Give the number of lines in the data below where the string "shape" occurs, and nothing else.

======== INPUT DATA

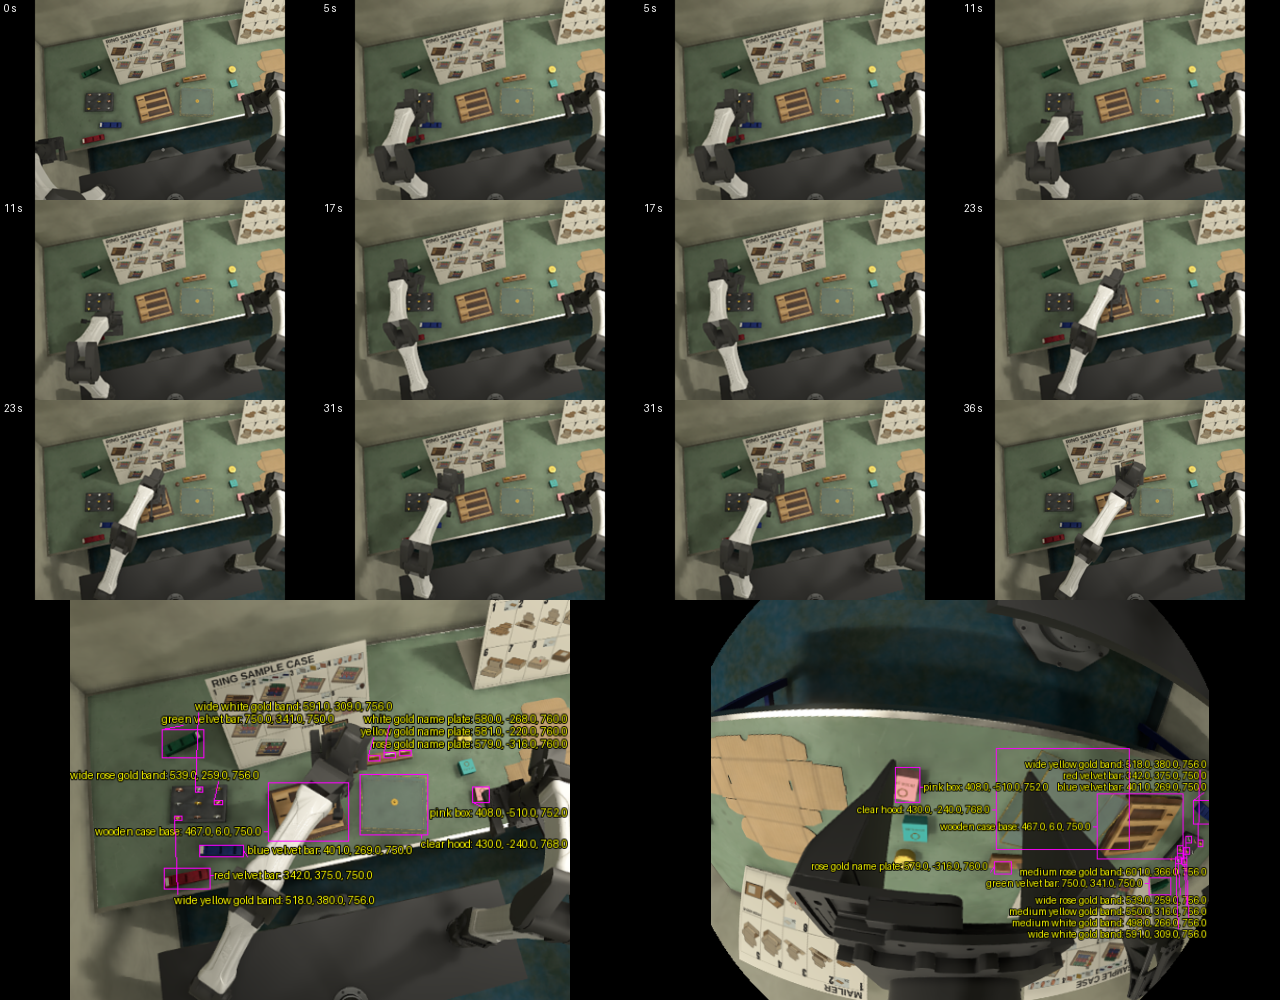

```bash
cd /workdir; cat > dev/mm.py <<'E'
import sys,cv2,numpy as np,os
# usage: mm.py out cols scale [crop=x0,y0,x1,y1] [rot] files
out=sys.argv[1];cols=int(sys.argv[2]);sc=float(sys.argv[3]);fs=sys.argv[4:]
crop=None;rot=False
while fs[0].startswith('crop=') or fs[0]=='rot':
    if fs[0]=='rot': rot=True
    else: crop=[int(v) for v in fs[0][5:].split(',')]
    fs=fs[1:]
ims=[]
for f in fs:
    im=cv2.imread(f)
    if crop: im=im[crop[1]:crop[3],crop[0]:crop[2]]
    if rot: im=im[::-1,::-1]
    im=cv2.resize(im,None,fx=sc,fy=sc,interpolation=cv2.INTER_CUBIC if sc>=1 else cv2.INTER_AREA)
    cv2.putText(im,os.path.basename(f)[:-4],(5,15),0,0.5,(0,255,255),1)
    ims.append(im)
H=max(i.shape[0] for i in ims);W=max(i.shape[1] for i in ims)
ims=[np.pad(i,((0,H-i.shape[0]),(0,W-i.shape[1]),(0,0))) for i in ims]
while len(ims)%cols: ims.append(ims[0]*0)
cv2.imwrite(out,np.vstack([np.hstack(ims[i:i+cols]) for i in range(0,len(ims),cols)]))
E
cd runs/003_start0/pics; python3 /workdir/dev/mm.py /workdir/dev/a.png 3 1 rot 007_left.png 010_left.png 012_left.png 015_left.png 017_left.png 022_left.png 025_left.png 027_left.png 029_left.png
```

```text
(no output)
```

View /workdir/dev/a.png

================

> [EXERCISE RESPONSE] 2